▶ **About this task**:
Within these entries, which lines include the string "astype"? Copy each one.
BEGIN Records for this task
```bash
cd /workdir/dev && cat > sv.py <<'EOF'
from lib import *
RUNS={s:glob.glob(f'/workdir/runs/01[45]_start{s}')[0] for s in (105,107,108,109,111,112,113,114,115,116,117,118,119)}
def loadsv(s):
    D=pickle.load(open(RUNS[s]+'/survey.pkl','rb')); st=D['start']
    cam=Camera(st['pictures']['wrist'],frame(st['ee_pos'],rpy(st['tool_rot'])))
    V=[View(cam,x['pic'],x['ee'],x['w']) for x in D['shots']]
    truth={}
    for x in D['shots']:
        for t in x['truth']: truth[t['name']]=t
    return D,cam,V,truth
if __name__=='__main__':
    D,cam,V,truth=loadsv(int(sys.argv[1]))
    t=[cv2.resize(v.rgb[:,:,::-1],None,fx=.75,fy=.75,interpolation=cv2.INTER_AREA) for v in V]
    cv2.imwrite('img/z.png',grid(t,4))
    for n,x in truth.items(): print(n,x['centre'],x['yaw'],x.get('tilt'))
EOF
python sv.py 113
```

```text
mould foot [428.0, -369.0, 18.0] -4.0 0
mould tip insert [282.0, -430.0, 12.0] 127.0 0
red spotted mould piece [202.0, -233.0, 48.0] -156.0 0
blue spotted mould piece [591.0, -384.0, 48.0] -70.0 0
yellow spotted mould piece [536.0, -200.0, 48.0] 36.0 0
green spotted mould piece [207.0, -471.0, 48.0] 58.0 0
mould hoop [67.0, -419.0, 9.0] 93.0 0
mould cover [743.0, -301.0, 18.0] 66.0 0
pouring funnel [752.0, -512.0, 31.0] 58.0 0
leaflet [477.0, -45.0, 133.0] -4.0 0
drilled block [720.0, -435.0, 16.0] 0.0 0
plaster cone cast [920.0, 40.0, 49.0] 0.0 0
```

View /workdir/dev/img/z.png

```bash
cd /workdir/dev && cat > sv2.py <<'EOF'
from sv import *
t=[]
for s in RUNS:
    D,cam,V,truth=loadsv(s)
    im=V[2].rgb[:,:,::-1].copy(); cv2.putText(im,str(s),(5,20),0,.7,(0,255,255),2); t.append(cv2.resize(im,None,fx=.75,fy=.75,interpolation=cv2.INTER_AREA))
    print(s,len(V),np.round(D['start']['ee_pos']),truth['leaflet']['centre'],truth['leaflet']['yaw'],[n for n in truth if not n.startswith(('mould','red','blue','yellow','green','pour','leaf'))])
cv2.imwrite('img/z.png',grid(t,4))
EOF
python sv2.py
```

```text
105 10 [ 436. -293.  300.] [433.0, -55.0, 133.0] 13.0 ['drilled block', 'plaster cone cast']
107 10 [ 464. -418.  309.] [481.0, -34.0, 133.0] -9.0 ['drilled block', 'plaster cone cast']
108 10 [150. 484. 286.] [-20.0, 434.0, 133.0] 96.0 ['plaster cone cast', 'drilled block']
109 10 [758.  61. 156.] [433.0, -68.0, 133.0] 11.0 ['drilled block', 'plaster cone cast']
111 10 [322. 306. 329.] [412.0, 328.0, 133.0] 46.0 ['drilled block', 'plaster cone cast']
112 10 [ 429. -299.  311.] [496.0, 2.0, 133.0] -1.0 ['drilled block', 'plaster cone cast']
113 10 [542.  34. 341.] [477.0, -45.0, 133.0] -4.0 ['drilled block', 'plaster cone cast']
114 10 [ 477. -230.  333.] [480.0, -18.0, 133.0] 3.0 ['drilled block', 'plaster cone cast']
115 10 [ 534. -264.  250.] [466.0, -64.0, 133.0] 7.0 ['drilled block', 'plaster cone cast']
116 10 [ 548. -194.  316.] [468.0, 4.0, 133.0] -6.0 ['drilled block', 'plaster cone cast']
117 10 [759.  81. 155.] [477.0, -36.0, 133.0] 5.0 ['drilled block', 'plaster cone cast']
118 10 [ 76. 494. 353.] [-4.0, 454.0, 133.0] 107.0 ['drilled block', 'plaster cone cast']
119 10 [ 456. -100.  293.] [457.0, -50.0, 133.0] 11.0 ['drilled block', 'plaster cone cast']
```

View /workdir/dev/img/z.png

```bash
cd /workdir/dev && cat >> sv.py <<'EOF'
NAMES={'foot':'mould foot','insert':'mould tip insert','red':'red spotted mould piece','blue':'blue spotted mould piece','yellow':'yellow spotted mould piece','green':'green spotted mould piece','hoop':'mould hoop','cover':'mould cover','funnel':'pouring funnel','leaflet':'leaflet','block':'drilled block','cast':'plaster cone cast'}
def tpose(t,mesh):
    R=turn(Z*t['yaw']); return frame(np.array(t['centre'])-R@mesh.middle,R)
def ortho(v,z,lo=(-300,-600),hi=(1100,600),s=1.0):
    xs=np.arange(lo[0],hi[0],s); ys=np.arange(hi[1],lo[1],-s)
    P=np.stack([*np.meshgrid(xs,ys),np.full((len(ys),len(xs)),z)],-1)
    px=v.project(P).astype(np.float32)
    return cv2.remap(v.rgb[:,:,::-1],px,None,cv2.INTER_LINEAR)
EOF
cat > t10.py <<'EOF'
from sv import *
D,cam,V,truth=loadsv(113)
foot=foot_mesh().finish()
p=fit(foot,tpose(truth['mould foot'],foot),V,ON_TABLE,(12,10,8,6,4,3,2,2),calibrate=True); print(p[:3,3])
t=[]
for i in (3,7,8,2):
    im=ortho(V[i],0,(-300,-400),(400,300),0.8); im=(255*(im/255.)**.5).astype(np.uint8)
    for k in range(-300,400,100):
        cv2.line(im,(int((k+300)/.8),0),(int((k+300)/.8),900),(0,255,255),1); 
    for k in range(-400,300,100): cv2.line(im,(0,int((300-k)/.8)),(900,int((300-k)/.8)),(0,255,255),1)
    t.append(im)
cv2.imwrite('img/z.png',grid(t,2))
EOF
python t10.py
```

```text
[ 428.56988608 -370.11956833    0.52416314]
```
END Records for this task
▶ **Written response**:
    px=v.project(P).astype(np.float32)
    im=ortho(V[i],0,(-300,-400),(400,300),0.8); im=(255*(im/255.)**.5).astype(np.uint8)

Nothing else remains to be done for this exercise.